L’esperienza formativa ad Assisi, a fine luglio, col campo estivo del Progetto Policoro promosso da Libera nel progetto “E!state liberi”

di Ilaria Perduca

L’estate è momento di riposo, svago e vacanza, per gli Animatori di Comunità del Progetto Policoro è occasione di conoscenza verso nuovi territori, costruzione di legami e approfondimento di tematiche grazie alle attività dei campi estivi. I campi estivi rappresentano una preziosa occasione per stabilire e/o rinforzare le relazioni con realtà ecclesiali e di ispirazione cristiana riconosciute, in particolare con le Associazioni e le Organizzazioni aderenti alle Filiere del Progetto Policoro.
Da un punto di vista metodologico devono avere una impostazione pratico-esperienziale: gli argomenti trattati devono essere necessariamente collegati ai temi “Giovani” e “Lavoro”. Sono proposti dalle Filiere o dagli Uffici Pastorali in via diretta o in partnership con altre realtà affini. Le Équipe diocesane effettuano la scelta più appropriata del campo per ciascun Animatore, tenendo conto del progetto diocesano.

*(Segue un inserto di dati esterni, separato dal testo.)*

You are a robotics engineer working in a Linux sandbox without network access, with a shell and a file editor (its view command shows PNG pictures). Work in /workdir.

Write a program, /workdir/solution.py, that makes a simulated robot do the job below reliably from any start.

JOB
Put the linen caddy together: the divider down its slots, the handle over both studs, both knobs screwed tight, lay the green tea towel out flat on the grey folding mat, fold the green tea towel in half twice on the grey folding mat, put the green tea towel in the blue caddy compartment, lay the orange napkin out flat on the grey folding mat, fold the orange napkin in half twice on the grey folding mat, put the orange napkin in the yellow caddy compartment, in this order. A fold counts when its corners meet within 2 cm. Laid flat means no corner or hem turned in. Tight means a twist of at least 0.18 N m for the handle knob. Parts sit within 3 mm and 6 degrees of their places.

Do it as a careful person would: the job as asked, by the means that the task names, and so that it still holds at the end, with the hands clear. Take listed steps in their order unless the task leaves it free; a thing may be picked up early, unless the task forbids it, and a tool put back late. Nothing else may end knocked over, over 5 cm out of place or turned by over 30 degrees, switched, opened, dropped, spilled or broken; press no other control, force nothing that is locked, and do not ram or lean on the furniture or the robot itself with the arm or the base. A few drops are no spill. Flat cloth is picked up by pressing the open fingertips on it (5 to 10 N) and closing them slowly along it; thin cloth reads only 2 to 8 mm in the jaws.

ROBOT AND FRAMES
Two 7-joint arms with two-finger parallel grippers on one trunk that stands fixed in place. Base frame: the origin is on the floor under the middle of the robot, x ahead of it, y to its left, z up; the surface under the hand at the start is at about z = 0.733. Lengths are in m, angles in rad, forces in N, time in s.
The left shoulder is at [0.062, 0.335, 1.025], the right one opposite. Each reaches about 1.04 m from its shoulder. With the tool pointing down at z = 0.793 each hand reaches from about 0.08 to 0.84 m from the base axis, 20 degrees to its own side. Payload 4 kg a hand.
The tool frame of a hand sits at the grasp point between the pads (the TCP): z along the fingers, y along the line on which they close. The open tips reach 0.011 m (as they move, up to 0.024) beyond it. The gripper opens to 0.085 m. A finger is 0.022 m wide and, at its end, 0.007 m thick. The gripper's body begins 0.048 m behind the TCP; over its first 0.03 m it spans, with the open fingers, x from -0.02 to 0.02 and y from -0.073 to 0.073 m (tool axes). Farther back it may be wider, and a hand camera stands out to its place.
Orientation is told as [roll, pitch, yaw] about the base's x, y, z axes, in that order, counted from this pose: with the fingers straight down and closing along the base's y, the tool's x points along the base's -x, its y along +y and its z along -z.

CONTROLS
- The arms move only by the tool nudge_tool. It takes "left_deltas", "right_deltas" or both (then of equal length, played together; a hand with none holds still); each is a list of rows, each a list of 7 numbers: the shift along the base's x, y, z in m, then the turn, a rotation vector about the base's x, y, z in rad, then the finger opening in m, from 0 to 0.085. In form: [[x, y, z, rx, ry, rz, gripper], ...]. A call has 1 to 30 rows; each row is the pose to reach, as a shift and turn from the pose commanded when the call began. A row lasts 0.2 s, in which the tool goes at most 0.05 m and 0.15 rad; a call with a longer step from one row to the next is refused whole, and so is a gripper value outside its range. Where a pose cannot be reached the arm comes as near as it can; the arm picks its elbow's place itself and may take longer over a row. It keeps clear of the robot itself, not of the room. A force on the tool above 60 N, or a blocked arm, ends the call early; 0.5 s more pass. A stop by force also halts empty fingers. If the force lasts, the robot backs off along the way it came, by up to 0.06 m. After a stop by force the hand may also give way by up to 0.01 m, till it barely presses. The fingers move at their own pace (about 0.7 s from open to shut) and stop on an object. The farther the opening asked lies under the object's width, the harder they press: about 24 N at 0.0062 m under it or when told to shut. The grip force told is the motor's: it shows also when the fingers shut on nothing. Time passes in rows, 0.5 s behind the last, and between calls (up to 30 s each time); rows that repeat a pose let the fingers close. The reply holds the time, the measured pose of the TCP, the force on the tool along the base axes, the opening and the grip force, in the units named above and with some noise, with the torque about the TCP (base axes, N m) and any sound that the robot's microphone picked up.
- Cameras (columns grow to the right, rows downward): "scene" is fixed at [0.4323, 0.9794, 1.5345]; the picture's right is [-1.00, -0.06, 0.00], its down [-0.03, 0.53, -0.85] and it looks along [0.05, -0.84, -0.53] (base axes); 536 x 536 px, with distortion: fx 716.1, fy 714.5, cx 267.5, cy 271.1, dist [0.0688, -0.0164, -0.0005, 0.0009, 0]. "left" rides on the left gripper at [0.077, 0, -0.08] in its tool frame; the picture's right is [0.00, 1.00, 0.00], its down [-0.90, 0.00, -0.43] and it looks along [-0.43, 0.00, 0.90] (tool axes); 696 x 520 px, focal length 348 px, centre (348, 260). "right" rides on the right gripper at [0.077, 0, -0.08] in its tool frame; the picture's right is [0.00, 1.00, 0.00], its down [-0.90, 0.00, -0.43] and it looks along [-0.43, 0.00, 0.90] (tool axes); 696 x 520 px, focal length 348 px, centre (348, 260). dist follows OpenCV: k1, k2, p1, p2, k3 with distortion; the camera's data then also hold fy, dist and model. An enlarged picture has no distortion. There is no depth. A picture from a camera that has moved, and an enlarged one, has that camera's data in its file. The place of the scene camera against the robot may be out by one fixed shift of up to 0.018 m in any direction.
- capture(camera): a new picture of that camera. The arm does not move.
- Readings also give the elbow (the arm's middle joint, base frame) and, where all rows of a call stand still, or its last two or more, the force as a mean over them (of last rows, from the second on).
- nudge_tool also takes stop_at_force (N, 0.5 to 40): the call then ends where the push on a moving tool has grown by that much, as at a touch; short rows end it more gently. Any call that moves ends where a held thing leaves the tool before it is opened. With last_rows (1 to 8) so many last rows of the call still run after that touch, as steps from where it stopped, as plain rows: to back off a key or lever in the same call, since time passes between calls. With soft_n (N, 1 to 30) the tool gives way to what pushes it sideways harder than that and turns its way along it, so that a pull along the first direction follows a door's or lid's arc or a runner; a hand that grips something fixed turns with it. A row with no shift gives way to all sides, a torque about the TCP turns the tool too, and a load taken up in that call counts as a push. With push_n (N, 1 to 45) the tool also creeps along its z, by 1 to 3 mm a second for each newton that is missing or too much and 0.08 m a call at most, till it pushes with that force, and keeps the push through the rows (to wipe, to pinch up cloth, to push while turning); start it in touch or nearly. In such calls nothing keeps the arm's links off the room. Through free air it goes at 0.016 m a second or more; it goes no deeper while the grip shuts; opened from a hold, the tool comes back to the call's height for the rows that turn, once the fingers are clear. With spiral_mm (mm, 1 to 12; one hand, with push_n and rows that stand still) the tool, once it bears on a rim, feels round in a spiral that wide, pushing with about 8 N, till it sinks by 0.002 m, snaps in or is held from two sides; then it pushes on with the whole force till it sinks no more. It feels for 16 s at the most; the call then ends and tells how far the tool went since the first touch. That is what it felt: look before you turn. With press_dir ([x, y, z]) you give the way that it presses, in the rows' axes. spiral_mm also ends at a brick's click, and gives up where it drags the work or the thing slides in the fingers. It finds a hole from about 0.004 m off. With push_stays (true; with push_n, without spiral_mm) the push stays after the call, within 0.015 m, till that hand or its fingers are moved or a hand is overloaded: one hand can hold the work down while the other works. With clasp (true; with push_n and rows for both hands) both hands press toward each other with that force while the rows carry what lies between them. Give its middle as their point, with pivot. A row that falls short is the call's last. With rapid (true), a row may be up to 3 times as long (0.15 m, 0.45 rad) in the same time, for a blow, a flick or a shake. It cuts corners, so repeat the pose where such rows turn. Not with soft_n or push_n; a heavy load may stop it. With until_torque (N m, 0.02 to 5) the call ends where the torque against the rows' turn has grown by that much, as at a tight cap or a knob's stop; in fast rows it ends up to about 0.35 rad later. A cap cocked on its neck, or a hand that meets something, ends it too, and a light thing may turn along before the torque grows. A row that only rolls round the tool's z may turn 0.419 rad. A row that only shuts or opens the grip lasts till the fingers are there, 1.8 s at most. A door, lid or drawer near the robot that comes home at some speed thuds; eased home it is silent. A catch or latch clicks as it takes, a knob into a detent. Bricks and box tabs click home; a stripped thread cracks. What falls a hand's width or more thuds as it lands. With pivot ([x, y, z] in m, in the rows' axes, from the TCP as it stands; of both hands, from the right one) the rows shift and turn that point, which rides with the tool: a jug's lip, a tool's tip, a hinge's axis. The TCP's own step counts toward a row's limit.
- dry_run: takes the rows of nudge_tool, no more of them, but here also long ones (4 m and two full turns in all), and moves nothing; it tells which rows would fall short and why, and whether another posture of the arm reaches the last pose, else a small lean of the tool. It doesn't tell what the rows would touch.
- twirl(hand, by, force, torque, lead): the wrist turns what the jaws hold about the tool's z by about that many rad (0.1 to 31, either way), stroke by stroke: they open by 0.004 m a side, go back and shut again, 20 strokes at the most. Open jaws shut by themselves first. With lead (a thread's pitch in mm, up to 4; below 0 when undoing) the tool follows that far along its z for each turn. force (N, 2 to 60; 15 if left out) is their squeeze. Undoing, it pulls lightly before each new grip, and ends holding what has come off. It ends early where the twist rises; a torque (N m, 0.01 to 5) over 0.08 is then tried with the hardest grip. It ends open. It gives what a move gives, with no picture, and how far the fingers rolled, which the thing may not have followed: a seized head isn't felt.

La situazione pandemica ha costretto lo scorso anno gli Animatori a seguire i campi estivi tramite delle formazioni via web ma quest’anno, con non poca fatica e rispettando tutte le norme sanitarie vigenti, è finalmente stata riproposta la modalità in presenza. Tra le proposte offerte dalle filiere la nostra animatrice in carica Ilaria, ha scelto uno dei campi di lavoro organizzati da Libera con il progetto “E!state liberi” tenutosi ad Assisi dal 19 al 26 luglio con le tematiche di “Economy of Francesco”, movimento nato su invito di Papa Francesco che nel maggio 2019 chiese ai giovani imprenditori ed economisti di incontrarsi ad Assisi per discutere della crisi economica e ambientale. Date simboliche di inizio e fine campo, ricche di significato, il 19 luglio si ricorda la strage di via d’Amelio dove persero la vita il magistrato Paolo Borsellino e la sua scorta e il 26 luglio la morte della testimone di giustizia Rita Atria, che si tolse la vita una settimana dopo la strage di via d’Amelio disperata per la morte di Borsellino con il quale collaborava.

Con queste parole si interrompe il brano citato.